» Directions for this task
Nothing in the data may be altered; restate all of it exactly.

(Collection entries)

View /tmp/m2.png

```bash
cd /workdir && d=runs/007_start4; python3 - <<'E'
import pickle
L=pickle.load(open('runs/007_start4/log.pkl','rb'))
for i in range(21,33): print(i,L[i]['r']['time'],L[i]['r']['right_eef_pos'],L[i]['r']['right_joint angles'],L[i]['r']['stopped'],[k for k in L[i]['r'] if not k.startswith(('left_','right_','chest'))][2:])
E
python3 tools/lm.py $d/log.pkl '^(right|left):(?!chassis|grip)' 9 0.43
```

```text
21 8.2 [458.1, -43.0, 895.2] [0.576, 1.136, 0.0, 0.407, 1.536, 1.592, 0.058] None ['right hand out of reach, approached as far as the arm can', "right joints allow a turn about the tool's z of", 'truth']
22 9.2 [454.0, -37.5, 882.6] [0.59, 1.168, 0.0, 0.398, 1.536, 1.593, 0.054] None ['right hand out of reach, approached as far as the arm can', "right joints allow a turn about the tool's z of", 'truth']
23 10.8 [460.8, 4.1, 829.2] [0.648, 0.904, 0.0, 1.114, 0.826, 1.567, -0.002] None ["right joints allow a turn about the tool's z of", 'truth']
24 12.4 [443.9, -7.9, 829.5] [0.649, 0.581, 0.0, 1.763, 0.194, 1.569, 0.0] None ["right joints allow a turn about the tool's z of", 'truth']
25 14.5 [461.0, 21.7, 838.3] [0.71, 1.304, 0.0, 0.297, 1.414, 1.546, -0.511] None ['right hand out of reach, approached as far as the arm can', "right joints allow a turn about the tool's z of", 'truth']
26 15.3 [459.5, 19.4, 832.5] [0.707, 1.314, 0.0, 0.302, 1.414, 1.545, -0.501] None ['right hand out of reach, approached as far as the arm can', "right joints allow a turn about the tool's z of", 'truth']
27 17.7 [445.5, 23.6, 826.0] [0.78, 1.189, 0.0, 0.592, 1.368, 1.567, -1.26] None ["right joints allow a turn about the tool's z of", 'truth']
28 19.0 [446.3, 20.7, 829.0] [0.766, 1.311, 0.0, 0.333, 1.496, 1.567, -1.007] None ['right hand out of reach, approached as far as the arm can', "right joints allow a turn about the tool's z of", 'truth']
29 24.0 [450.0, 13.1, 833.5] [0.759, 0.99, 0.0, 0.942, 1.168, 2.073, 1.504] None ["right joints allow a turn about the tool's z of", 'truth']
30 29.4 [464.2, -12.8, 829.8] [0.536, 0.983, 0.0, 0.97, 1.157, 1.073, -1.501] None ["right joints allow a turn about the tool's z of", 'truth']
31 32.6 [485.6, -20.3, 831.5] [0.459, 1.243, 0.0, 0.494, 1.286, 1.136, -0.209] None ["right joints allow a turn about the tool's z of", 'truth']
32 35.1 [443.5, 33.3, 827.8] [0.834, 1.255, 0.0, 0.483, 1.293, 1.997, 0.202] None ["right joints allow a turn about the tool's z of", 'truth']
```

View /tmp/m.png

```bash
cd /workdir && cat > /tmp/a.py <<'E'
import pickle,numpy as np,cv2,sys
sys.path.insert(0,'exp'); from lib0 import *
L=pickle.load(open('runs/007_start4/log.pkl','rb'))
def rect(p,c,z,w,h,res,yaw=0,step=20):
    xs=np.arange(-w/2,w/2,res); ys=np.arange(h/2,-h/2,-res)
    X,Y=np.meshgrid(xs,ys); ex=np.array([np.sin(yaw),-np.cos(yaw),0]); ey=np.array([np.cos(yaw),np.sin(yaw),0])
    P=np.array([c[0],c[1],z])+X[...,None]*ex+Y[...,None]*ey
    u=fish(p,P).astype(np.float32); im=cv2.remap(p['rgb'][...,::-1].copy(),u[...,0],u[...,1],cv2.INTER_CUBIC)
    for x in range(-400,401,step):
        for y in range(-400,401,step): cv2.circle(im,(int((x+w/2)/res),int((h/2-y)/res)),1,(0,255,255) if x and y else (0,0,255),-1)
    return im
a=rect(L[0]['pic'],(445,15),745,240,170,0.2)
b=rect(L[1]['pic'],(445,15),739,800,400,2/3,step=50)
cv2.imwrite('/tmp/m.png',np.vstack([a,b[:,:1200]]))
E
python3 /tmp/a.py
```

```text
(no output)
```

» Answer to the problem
View /tmp/m2.png

```bash
cd /workdir && d=runs/007_start4; python3 - <<'E'
import pickle
L=pickle.load(open('runs/007_start4/log.pkl','rb'))
for i in range(21,33): print(i,L[i]['r']['time'],L[i]['r']['right_eef_pos'],L[i]['r']['right_joint angles'],L[i]['r']['stopped'],[k for k in L[i]['r'] if not k.startswith(('left_','right_','chest'))][2:])
E
python3 tools/lm.py $d/log.pkl '^(right|left):(?!chassis|grip)' 9 0.43
```

```text
21 8.2 [458.1, -43.0, 895.2] [0.576, 1.136, 0.0, 0.407, 1.536, 1.592, 0.058] None ['right hand out of reach, approached as far as the arm can', "right joints allow a turn about the tool's z of", 'truth']
22 9.2 [454.0, -37.5, 882.6] [0.59, 1.168, 0.0, 0.398, 1.536, 1.593, 0.054] None ['right hand out of reach, approached as far as the arm can', "right joints allow a turn about the tool's z of", 'truth']
23 10.8 [460.8, 4.1, 829.2] [0.648, 0.904, 0.0, 1.114, 0.826, 1.567, -0.002] None ["right joints allow a turn about the tool's z of", 'truth']
24 12.4 [443.9, -7.9, 829.5] [0.649, 0.581, 0.0, 1.763, 0.194, 1.569, 0.0] None ["right joints allow a turn about the tool's z of", 'truth']
25 14.5 [461.0, 21.7, 838.3] [0.71, 1.304, 0.0, 0.297, 1.414, 1.546, -0.511] None ['right hand out of reach, approached as far as the arm can', "right joints allow a turn about the tool's z of", 'truth']
26 15.3 [459.5, 19.4, 832.5] [0.707, 1.314, 0.0, 0.302, 1.414, 1.545, -0.501] None ['right hand out of reach, approached as far as the arm can', "right joints allow a turn about the tool's z of", 'truth']
27 17.7 [445.5, 23.6, 826.0] [0.78, 1.189, 0.0, 0.592, 1.368, 1.567, -1.26] None ["right joints allow a turn about the tool's z of", 'truth']
28 19.0 [446.3, 20.7, 829.0] [0.766, 1.311, 0.0, 0.333, 1.496, 1.567, -1.007] None ['right hand out of reach, approached as far as the arm can', "right joints allow a turn about the tool's z of", 'truth']
29 24.0 [450.0, 13.1, 833.5] [0.759, 0.99, 0.0, 0.942, 1.168, 2.073, 1.504] None ["right joints allow a turn about the tool's z of", 'truth']
30 29.4 [464.2, -12.8, 829.8] [0.536, 0.983, 0.0, 0.97, 1.157, 1.073, -1.501] None ["right joints allow a turn about the tool's z of", 'truth']
31 32.6 [485.6, -20.3, 831.5] [0.459, 1.243, 0.0, 0.494, 1.286, 1.136, -0.209] None ["right joints allow a turn about the tool's z of", 'truth']
32 35.1 [443.5, 33.3, 827.8] [0.834, 1.255, 0.0, 0.483, 1.293, 1.997, 0.202] None ["right joints allow a turn about the tool's z of", 'truth']
```

View /tmp/m.png

```bash
cd /workdir && cat > /tmp/a.py <<'E'
import pickle,numpy as np,cv2,sys
sys.path.insert(0,'exp'); from lib0 import *
L=pickle.load(open('runs/007_start4/log.pkl','rb'))
def rect(p,c,z,w,h,res,yaw=0,step=20):
    xs=np.arange(-w/2,w/2,res); ys=np.arange(h/2,-h/2,-res)
    X,Y=np.meshgrid(xs,ys); ex=np.array([np.sin(yaw),-np.cos(yaw),0]); ey=np.array([np.cos(yaw),np.sin(yaw),0])
    P=np.array([c[0],c[1],z])+X[...,None]*ex+Y[...,None]*ey
    u=fish(p,P).astype(np.float32); im=cv2.remap(p['rgb'][...,::-1].copy(),u[...,0],u[...,1],cv2.INTER_CUBIC)
    for x in range(-400,401,step):
        for y in range(-400,401,step): cv2.circle(im,(int((x+w/2)/res),int((h/2-y)/res)),1,(0,255,255) if x and y else (0,0,255),-1)
    return im
a=rect(L[0]['pic'],(445,15),745,240,170,0.2)
b=rect(L[1]['pic'],(445,15),739,800,400,2/3,step=50)
cv2.imwrite('/tmp/m.png',np.vstack([a,b[:,:1200]]))
E
python3 /tmp/a.py
```

```text
(no output)
```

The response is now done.